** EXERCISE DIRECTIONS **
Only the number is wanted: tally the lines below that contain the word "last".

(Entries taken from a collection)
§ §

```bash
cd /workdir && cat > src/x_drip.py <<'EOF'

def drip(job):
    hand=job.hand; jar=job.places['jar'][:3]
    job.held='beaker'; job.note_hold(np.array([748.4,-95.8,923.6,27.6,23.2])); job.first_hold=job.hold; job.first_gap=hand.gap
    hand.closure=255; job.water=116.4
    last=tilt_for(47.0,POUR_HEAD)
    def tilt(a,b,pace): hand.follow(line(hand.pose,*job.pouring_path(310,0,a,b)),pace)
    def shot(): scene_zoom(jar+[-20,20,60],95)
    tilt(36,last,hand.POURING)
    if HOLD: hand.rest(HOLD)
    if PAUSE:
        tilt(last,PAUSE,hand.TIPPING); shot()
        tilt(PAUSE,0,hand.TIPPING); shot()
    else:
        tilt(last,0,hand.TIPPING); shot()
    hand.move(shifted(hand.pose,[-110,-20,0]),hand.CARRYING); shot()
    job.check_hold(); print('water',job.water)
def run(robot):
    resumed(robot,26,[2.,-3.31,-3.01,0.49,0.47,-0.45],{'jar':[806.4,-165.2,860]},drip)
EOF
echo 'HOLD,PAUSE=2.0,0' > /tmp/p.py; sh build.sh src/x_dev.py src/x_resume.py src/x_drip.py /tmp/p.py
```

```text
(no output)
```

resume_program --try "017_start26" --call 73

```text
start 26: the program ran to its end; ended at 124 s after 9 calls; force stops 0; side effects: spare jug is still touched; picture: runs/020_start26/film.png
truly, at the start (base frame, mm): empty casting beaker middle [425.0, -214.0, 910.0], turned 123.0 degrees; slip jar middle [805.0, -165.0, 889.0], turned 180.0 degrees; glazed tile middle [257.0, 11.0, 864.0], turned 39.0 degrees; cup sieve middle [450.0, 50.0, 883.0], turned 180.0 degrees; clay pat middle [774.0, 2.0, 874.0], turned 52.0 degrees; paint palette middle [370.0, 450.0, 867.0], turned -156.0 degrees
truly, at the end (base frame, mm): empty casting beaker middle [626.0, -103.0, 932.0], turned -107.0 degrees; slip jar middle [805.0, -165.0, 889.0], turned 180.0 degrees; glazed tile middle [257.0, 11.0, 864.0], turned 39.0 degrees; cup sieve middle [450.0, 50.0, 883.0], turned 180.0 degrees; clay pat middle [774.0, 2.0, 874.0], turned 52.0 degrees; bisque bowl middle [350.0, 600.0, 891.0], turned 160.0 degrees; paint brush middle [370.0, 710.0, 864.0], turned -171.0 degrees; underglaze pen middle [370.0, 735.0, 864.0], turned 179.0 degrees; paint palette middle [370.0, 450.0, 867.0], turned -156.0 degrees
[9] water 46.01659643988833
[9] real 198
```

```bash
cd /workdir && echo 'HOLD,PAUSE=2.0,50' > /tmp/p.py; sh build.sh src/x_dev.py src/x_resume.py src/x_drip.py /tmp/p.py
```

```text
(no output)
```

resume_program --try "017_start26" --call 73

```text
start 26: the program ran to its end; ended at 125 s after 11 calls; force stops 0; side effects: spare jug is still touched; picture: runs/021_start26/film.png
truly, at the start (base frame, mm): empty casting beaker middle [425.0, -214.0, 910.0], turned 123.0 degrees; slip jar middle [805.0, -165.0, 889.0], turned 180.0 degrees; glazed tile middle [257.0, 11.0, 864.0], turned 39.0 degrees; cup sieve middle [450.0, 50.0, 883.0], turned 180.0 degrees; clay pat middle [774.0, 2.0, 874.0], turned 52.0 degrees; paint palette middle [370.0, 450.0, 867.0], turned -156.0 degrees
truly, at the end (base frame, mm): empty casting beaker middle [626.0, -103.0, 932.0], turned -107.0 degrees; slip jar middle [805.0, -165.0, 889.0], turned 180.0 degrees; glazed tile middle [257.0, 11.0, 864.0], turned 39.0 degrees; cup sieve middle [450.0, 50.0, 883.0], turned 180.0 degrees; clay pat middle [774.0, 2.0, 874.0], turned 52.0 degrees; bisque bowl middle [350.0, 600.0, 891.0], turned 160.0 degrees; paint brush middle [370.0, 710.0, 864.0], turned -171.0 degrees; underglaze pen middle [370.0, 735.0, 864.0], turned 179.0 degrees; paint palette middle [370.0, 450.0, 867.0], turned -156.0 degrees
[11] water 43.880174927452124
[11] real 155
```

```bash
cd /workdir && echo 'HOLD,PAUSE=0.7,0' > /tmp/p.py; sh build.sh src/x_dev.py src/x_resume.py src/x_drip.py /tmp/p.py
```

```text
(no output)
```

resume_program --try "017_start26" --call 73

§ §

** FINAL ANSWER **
4